E nel frattempo dovrà imprigionare l’energia di un fulmine per poter immagazzinare la potenza necessaria per spiccare il salto quantico attraverso il tempo. Una soluzione di ingegneria narrativa tanto fantasiosa quanto folgorante, che eleva il dispositivo del viaggio nel tempo da mero espediente scientifico a vero e proprio evento epico, quasi divino. Il fulmine non è solo energia, ma simbolo di un intervento provvidenziale, un lampo di genio che scuote l'universo e permette l'impossibile. È il tocco da maestro che trasforma la fantascienza in una fiaba ad alto voltaggio, in cui la credibilità scientifica è subordinata all'impatto visivo e al ritmo incalzante. L'intero climax alla torre dell'orologio è un balletto di ingegno e tempismo, un'apoteosi del suspense comico-avventuroso che pochi film hanno saputo eguagliare.

La leggerezza della narrazione fa da contrappunto ad una serie di postulati scientifici abbastanza tosti da introdurre in una commedia ma il film funziona alla perfezione.
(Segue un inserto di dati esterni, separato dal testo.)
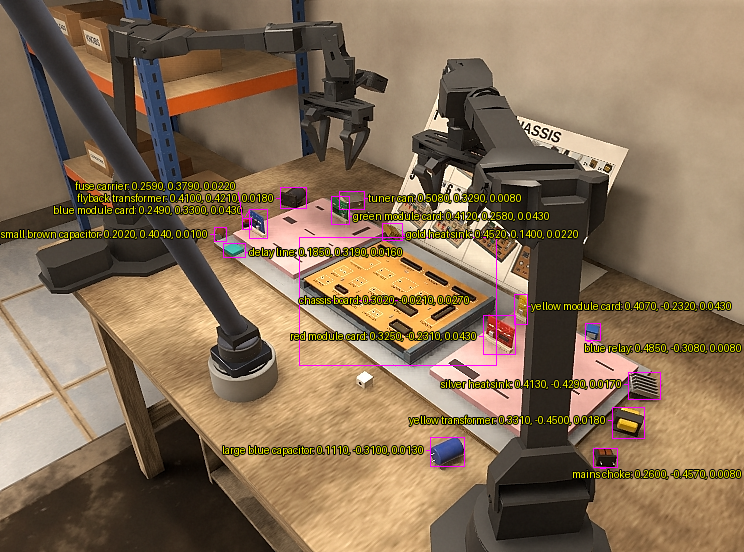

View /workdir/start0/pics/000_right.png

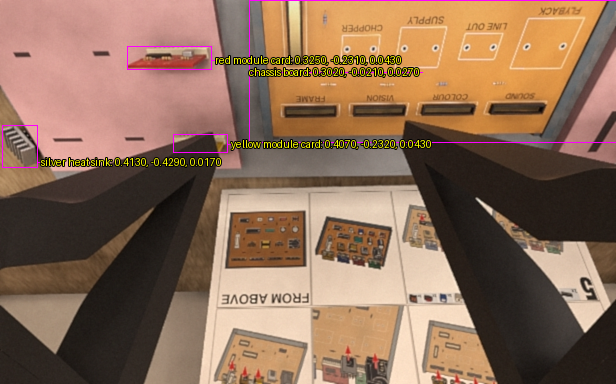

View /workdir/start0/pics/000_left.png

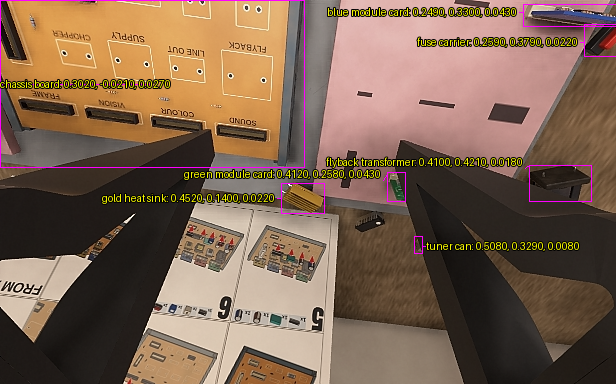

Il segreto di questo equilibrio risiede nella sceneggiatura di Bob Gale e Robert Zemeckis, una vera lezione di economia narrativa e di costruzione di personaggi, rifinita per anni sotto l'occhio vigile di Steven Spielberg, che ne fu produttore esecutivo. Ogni battuta, ogni gag, ogni elemento scenico trova una sua risonanza più avanti nella trama, creando un'esperienza visiva densa ma mai pesante. La colonna sonora di Alan Silvestri, con le sue melodie energiche e i suoi temi iconici, accompagna l'azione con un dinamismo che è quasi un personaggio a sé stante, amplificando l'epica sensazione di avventura e la malinconica dolcezza dei momenti più intimi.

Tra le scene più memorabili: il concerto al ballo studentesco dove Marty per ristabilire il giusto corso degli eventi deve far innamorare suo padre e sua madre che invece si è innamorata di lui. Durante la performance Marty si lancia in un assolo di chitarra elettrica con inevitabile riff metallaro e mentre tutti rimangono basiti ad osservarlo candidamente si scusa: “Forse non siete ancora pronti per questo”. Questa scena non è solo un brillante stratagemma narrativo, ma un meta-commentario sulla natura dell'innovazione culturale. Marty, il ragazzo del futuro, porta il rock 'n' roll puro, non ancora mediato dal pop degli anni '50, un anticipo di ciò che la musica sarebbe diventata. È un momento di geniale anacronismo che culmina con un omaggio implicito a Chuck Berry – il cugino di Marvin Berry, che, ispirato, telefona a Chuck per fargli sentire il "suono" – creando un circolo virtuoso che lega il passato al futuro attraverso la musica. È in questi momenti che Ritorno al Futuro trascende il semplice intrattenimento per divenire un'opera d'arte che riflette sulla storia, sull'identità e sul potere catartico della creatività.